Da mesma forma, o banco de dados mais popular do Banco Mundial sobre regulamentações de negócios, Doing Business Indicators - que classifica os países em diferentes áreas das regulamentações de negócios pelo tempo e custo dos procedimentos necessários para o desempenho das empresas - sempre esteve aquém de ser uma medida verdadeira do melhorias reais do ambiente de negócios do país. O autor deste texto conduziu várias pesquisas com empreendedores locais em países em desenvolvimento que eram vistos como queridinhos das comunidades internacionais e foram marcados como grandes reformadores, apenas para descobrir que as empresas nacionais afirmam que, embora todas essas classificações melhoradas sejam boas , eles não sentem nenhuma diferença na condução de seus negócios diários. Por exemplo, um dos 10 indicadores do BD é o tempo necessário para abrir uma empresa, que ao longo dos anos foi reduzido para apenas um dia,

Outra questão importante é que os respondentes das pesquisas - usados ​​na produção dos indicadores compostos baseados na percepção - são automaticamente considerados neutros e independentes (Lopez-Claros et.
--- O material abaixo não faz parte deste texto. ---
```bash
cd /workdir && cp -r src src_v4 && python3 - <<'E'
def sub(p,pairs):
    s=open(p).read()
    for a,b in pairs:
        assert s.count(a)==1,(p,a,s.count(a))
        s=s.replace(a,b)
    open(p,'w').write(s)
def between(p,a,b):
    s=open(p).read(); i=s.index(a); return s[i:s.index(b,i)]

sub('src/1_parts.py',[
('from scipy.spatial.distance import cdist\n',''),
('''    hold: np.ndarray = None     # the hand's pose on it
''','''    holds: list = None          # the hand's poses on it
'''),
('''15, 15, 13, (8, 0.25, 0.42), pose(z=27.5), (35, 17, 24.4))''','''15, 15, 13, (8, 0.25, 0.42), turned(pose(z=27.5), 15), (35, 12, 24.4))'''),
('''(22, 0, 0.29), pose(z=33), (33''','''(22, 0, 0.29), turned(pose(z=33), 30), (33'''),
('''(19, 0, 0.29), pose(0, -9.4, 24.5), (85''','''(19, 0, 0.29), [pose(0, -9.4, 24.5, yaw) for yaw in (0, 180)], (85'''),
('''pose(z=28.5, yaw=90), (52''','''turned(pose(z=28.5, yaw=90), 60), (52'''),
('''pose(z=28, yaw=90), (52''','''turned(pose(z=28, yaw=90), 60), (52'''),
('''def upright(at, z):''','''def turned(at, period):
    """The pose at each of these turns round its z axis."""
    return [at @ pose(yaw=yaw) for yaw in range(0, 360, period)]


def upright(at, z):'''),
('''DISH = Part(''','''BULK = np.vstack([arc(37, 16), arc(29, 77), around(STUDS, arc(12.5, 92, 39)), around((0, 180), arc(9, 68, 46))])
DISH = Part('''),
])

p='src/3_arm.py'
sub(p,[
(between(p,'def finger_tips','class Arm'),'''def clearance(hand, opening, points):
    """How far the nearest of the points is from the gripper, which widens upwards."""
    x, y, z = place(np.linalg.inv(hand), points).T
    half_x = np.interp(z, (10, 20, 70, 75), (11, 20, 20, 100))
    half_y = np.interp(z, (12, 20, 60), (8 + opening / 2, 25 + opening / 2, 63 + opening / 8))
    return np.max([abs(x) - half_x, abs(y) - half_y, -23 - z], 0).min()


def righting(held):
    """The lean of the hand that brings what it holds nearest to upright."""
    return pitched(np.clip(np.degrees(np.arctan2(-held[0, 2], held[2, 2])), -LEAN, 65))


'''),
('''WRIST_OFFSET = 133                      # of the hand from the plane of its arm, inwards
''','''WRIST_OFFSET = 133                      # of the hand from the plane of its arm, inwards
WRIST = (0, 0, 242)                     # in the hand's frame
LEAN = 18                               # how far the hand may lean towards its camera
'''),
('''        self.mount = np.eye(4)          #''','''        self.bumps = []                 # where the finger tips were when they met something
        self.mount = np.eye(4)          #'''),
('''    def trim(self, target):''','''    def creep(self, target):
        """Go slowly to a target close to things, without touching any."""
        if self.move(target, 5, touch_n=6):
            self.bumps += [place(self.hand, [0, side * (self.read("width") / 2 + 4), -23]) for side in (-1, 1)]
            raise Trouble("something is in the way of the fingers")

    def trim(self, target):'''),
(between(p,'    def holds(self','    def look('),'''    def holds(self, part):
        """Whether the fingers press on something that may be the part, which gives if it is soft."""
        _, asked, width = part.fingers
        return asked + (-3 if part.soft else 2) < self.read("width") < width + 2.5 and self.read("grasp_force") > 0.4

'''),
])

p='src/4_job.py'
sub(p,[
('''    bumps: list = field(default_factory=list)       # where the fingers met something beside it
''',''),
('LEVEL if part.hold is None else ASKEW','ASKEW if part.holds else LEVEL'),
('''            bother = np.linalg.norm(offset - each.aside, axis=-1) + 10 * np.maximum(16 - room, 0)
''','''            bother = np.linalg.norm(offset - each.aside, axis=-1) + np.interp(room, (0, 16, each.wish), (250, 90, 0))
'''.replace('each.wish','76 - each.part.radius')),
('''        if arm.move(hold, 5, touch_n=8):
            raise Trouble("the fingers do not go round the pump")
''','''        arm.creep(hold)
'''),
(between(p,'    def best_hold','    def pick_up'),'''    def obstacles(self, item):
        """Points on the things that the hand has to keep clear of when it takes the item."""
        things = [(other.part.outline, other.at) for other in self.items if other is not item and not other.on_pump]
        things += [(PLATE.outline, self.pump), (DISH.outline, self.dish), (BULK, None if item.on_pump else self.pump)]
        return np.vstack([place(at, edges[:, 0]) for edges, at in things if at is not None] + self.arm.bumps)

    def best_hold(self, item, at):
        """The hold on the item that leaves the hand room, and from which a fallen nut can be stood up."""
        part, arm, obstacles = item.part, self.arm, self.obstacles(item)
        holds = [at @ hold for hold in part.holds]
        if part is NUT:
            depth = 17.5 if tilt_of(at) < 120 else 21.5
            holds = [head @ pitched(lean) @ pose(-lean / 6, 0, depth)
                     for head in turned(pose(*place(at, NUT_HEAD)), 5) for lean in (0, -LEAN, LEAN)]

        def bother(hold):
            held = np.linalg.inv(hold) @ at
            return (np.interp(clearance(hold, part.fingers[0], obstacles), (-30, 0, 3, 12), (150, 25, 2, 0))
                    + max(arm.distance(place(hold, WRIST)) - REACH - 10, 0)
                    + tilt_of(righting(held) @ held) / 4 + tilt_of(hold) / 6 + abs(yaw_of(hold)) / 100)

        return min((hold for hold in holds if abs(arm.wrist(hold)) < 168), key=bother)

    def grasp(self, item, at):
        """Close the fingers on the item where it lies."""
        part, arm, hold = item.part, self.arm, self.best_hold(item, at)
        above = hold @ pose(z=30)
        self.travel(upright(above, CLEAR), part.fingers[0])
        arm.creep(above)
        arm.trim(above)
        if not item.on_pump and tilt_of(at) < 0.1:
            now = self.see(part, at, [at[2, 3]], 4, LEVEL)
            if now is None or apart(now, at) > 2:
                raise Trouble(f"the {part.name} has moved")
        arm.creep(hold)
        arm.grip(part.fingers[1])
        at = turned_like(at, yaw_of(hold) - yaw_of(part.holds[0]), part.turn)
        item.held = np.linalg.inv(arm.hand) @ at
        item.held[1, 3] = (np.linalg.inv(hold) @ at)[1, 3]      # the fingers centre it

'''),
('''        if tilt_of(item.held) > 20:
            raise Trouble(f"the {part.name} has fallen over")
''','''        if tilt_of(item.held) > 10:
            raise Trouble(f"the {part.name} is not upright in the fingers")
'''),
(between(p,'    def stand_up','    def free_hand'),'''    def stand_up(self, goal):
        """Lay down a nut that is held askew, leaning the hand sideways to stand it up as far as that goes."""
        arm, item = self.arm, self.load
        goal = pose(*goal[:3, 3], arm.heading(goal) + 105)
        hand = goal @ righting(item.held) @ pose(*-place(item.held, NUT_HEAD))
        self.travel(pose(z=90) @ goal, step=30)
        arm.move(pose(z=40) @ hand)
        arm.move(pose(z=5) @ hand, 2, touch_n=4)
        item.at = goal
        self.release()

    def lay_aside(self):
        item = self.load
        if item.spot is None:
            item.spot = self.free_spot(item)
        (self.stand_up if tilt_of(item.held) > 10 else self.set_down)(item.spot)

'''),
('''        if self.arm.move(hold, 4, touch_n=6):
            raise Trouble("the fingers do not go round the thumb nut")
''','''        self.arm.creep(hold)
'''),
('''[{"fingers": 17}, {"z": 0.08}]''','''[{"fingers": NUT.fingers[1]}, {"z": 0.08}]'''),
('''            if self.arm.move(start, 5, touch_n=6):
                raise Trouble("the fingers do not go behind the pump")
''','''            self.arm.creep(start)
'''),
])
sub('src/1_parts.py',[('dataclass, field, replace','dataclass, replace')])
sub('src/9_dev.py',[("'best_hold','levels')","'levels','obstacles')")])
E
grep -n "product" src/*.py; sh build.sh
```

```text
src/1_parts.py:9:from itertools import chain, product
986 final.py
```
Al., 2006). As avaliações de especialistas como fonte de dados confiáveis ​​têm sido criticadas porque as opiniões dos especialistas podem ser influenciadas por outros especialistas e por terceiros e eventos, conhecido como “efeito manada” (Arndt & Oman, 2006). Problemas sérios nas avaliações de especialistas derivam da falta de transparência, muitas vezes com dúvidas sobre quem são exatamente os “especialistas”.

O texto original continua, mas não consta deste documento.